Models and More

This weekend marked the day I began the age of 42, a momentous number for Douglas Adams fans. 42 is of course, the answer to Life, the Universe, and Everything. I like to think I’m not superstitious but I’m a human and my day-job shop is haunted so, yeah…. Anyway, here’s to a year in which more of the answers to those type of questions make themselves manifest.

During my childhood, I had a small flip-top desk inherited from my dad, with about six square feet of workspace on which I could build model airplanes. A B-17 Flying Fortress here, a F-4 Phantom there, a Pinewood Derby car every year, the fumes from Testors paints and glues. For a long time, it was a room that I shared with my younger brother and so we both fought for precious space. Twenty years later, the situation has changed significantly but I still have a place to make things.

At our first house, I had space for a long workbench in the garage but it was hot in the summer and cold in the winter. Nonetheless, I bought tools when I could or added them to my birthday gift wishlists. I recall one year when I received a variety of F- and C-clamps and was pleased in a way only a woodworker with “never enough clamps” could be. All these scattered tools lived in drawers, bags and boxes, or the workbench out in the spiderweb-filled garage. There wasn’t a real home for it all but I kept building the toolset and hoarding scraps from the cabinet shop with hope for the future.

Then, at the end of 2021 (like three days before Christmas end of 2021) we moved into a new house and agreed that one of the bedrooms could be mine to be outfitted for a workroom. I spent all of 2022 working out of and simultaneously organizing the space with varying degrees of success. It’s still not there, will continue to evolve, and will require a satellite extension in the garage for the bigger, dustier, and/or louder tools. But, time is on my side.

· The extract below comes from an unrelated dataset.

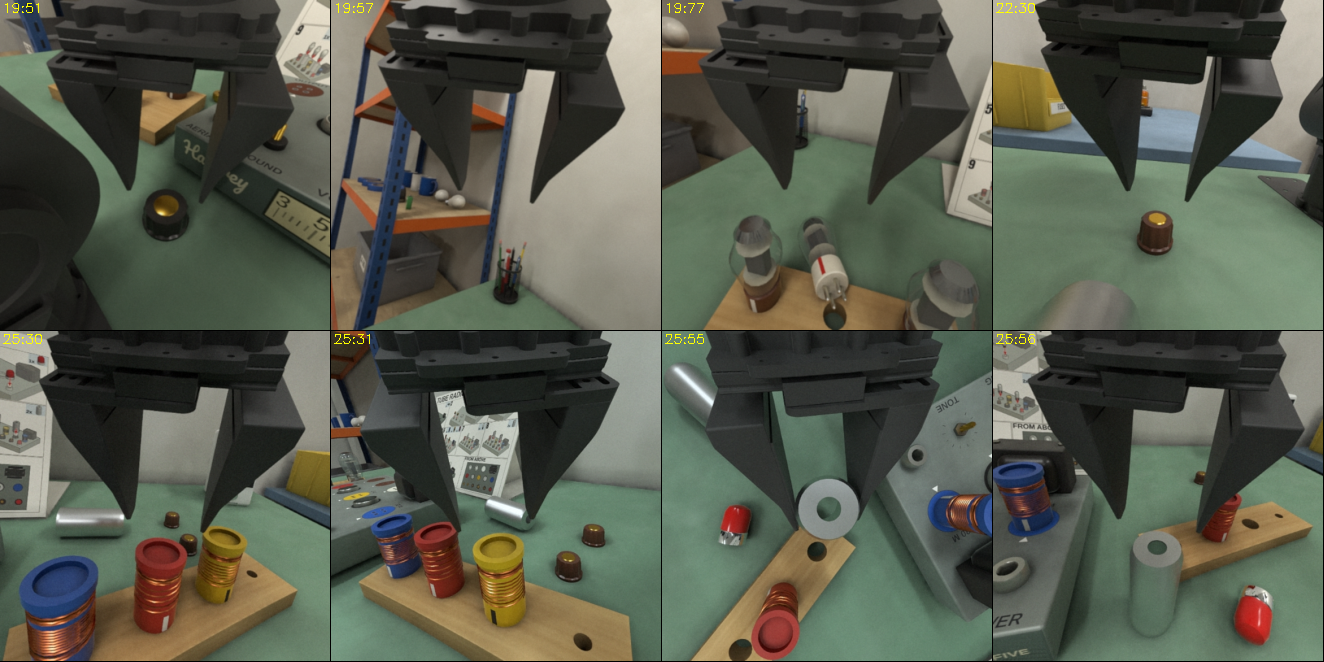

For the first era in my life, if I want to create something, in a variety of media, I can simply walk down the hallway at home and open the door to studio space. It’s a wonderful privilege. I hold nothing but gratitude for all the people who have made space in their lives for me create: particularly my parents, my younger brother (and first roommate), and now Carrie who shares our house with me, Hank the greyhound, Jean-Ralphio the poodle, Domino the black and white tuxedo cat, and Scout the long-haired orange kitty.

“I may not have gone where I intended to go, but I think I have ended up where I needed to be.”

-Douglas Adams

My lower workbench with storage cabinets.

My higher workbench, entertainment corner, bookshelf, and wall art.